MEU DOMINGO CHUVOSO.

Andava sentindo o coração batucar por Letícia. Trabalhávamos juntos e a cada almoço, a cada reunião,
a cada olhada de viés no seu notes, sentia a queimação.
Claro, acompanhada de uma certeza que me faz
companhia desde a adolescência: mulher bonita, charmosa, de sorriso matador e muita personalidade era muita areia para meu Fiorino. Mas a cada aproximação, seja para falar de trabalho, seja para seja para trocar abobrinhas no canto do café, o baticum esquentava. Tanto quanto crescia o areal que supunha não caber na minha caçamba. E de certeza e incerteza, de coragem e covardia, de desejos e de “se-liga-palhaço”, não conseguia dormir. É como se Letícia compartilhasse comigo noites insones. Neste sábado chuvoso não foi diferente. Só que o celular tocou às três da madrugada.
– Alô?
– Desculpe, te acordei?
– Não, sim, não sei…
– É a Lelê.
– Lelê…
– É a Letícia.
Gulp.
– Queria que você agora só me chamasse de Lelê.
Humpft.
– Não consigo dormir.
– Nem eu, Leti…
– Lelê, me chama de Lelê.
– Lê- lê.
Me belisquei, me estapeei.
– Você está bem?
– Claro… claro… mosquitos me atacam.
– É porque você é doce.
Gulp.
– Vou direto ao assunto: nãoconsigodormirsópensandoemvocê.
Pronto, falei.
Gulp.
– Oi, desculpe… eutambemnãoconsigodormirsópensandoemvocê. Pronto, falei.

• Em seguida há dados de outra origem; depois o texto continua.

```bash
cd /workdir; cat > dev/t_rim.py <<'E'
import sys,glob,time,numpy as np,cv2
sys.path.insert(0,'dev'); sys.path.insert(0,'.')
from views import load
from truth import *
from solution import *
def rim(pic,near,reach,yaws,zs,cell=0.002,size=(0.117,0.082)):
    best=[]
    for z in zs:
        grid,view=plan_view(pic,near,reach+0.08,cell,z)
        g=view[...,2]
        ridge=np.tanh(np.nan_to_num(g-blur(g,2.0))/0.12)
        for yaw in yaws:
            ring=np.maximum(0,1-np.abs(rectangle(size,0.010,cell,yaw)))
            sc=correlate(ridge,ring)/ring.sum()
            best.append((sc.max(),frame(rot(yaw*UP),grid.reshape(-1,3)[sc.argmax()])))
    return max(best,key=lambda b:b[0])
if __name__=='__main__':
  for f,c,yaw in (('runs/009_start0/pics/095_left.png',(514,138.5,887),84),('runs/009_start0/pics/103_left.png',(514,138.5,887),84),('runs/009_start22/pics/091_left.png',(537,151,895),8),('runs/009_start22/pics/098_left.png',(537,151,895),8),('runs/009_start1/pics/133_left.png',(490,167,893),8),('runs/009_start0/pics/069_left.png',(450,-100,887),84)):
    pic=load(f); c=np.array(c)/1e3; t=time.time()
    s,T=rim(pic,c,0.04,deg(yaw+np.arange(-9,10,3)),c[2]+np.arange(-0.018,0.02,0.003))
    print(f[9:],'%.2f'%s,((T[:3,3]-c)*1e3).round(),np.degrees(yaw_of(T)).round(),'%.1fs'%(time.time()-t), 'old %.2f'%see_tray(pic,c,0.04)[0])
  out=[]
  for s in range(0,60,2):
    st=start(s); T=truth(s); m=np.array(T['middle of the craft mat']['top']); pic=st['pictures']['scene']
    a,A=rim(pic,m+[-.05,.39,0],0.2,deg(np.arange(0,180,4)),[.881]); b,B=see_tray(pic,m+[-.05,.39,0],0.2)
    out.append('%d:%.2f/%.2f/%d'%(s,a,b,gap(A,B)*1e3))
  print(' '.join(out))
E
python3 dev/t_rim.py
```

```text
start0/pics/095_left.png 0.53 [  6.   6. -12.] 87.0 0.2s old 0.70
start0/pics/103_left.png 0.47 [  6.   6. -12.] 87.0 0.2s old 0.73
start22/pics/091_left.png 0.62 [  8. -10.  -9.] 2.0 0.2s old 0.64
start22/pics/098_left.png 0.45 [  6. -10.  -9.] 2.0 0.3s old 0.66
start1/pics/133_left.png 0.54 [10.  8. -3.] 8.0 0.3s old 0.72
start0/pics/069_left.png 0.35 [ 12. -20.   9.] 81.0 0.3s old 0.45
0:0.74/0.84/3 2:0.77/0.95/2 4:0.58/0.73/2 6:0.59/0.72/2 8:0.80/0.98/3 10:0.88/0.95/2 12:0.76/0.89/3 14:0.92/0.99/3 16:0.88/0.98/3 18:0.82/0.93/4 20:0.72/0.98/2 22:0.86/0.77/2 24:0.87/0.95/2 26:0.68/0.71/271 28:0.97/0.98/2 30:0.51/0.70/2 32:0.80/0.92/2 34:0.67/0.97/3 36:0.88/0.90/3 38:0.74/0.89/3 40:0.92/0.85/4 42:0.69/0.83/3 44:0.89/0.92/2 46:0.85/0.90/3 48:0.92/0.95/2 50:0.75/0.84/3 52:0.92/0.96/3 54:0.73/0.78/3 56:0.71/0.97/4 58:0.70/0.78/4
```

– Bem, já que estamos conversados…
– Não!! Não desliga!!!
– Não! Não quero desligar!!! Quero fazer uma proposta.
Gulp.
– Amanhã de manhã te pego no seu apartamento. Vamos dar uma fugida nesse domingo chuvoso. Adoro domingos chuvosos.
– Amanhã????!!!!! Nãoooo!!!!!
– Não?
– Não, não!! Siiimmm! Você sabe onde eu moro?
– Claro, sei mais de você do que você imagina.
Às 11:32, Letícia me pegou. Já estava na portaria. Ainda
me beliscando.
– Oiê! Te acordei ontem, né…
– Por um bom motivo. Onde vamos?
– Surpresa.
– Vou fechar os olhos.
– Tá meio borocochô essa Copa, não acha?
– Sei lá. Não ligo para futebol.
– Você é dos meus. Ópio do povo. Escapismo barato.
– Sim, sim…
– O bom é que está tudo vazio. Ninguém vai encontrar a gente.
Letícia pôs a mão direita na minha perna, sem deixar de olhar para frente. Entrelacei seus dedos aos meus. Em silêncio, nossas mãos se apertaram, afagaram-se sem olhar. Depois de quarenta minutos, o imaginário tocou bumbo e tamborim no meu peito, a respiração virou suspiro, a excitação romântica se apossou de cada poro meu.
– Vamos para serra, é?
– Adoro. Estrada vazia, chuvinha fina, fog londrino.
– Legal.
– Tem um bistrô antes de Correias, uma delícia.
– Delícia.
Chegamos. Não era apenas um bistrô escondido nas montanhas. Em volta da construção charmosa, meia dúzia de chalezinhos bem distantes um do outro.
– Desculpe, hoje o bistrô não abre.
– Jura?
– Mas se quiser, temos serviço nos chalés.
Lembrei da síndrome do Fiorino. Mas estufei o peito.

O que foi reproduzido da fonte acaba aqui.